Amicus Curiae Brief of State of Connecticut.
Re: Bristol v. Microsoft, Case No. 398-CV-1567 (JCH).

Date: October 5, 1998.
Source: Bristol Technology, Inc.  Reprinted with permission.  The case caption and Certificate of Service have been omitted.   Footnotes have been converted into side notes.  Otherwise, this document has been edited for HTML, but not for content.


AMICUS BRIEF OF THE STATE OF CONNECTICUT
IN SUPPORT OF MOTION FOR PRELIMINARY INJUNCTION
OF PLAINTIFF BRISTOL TECHNOLOGY INC.

The State of Connecticut ("State"), through its attorney, Richard Blumenthal, Attorney General of the State of Connecticut, respectfully submits this brief as amicus curiae and in support of the motion for preliminary injunction of the plantiff, Bristol Technology, Inc. ("Bristol"). Bristol claims that the defendant, Microsoft Corporation ("Microsoft"), has engaged in anitcompetitive conduct in violation of federal and state law. Specifically, Bristol contends that Microsoft has unlawfully denied Bristol access to the source code for Microsoft’s Windows operating systems in an effort to maintain and extend Microsoft’s monopoly control over operating systems. In seeking preliminary injunctive relief, Bristol has identified the appropriate legal standards governing its claims. Moreover, the relief it seeks is entirely consistent with and will substantially and significantly further the public interest.

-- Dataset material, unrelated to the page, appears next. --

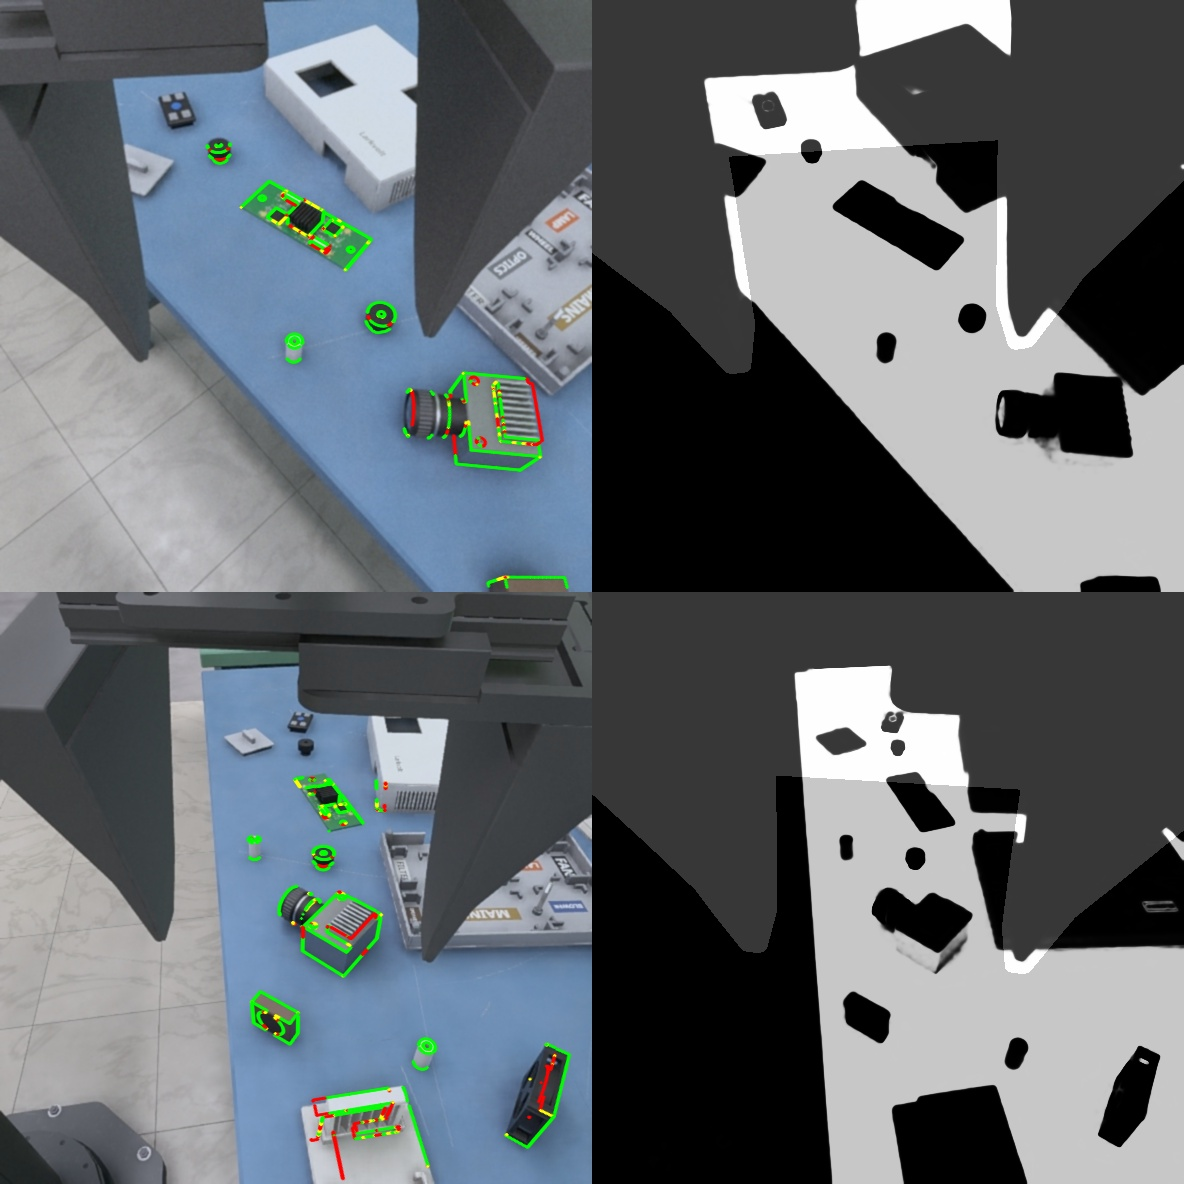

I.  STATEMENT OF INTEREST OF THE AMICUS

Footnotes

1  Interpretations given by the federal courts to federal antitrust statutes shall guide Connecticut courts in the construction of the Connecticut Antitrust Act, Chapter 624 of the General Statutes of Connecticut. E.g., Westport Taxi Serv., Inc. v. Wesport Transit Dist., 235 Conn 1, 15 (1995); Conn. Gen. Stat. § 35-44b. Similarly, in construing the Connecticut Unfair Trade Practices Act ("CUTPA"), Chapter 735a of the General Statutes of Connecticut, Connecticut courts shall be guided by interpretations rendered by the Federal Trade Commission and the federal courts to Section 5(a)(1) of the Federal Trade Commission Act (15 U.S.C. § 45(a) (1). Larsen Chesley Realty Co. v. Larsen, 232 Conn. 480, 498, 656 A.2d 1009 (1995); Conn. Gen. Stat. § 42-110b(b).
2  Conn. Gen. Stat. § 35-32 ("The Attorney General, in the name of the state and on behalf of the people of the state, shall enforce the provisions of [the Connecticut Antitrust Act]." The Act confers sweeping investigatory and enforcement authority upon the Attorney General.)
3  15 U.S.C. §15 (right to sue for proprietary damages to the State); 15 U.S.C. § 15c (right to sue for damages as parents patriae on behalf of natural person citizens); Hawaii v. Standard Oil Co., 405 U.S. 251, 57-60 (1972) (authority to seek injunctive relief on behalf of the general economy of the State). In granting such authority, Congress found that "[a] state attorney general is an effective and ideal spokesman for the public in antitrust cases." House Report No. 94-499, 94th Cong. 1st Sess., reprinted in [1976] U.S. Code Cong. & Admin. News 2572, 2575.
4  Indeed, the State, in conjunction with nineteen other states, the District of Columbia and the United States of America, is engaged in litigation, State of New York, et al. V. Microsoft Corp., (No. 98-1233 TPJ) (D.D.C.) and United States v. Microsoft Corp., (No. 98-1232 TPJ) (D.D.C.), aimed at remedying anticompetitive practices engaged in by Microsoft Corporation ("Microsoft") similar to those at issue here.
5  As Senator Orrin Hatch, the current Chairman of the Senate Judiciary Committee, put it:

[T]he practices of a currently dominant firm, such as Microsoft, must be scrutinized … and the appropriate rules of the road must be clarified and enforced… The question that … must be addressed is whether [anticompetitive practices], when engaged in by an entrenched monopolist with respect to paradigm shifting innovations, have the predatory effect of foreclosing innovators from getting a fair market test.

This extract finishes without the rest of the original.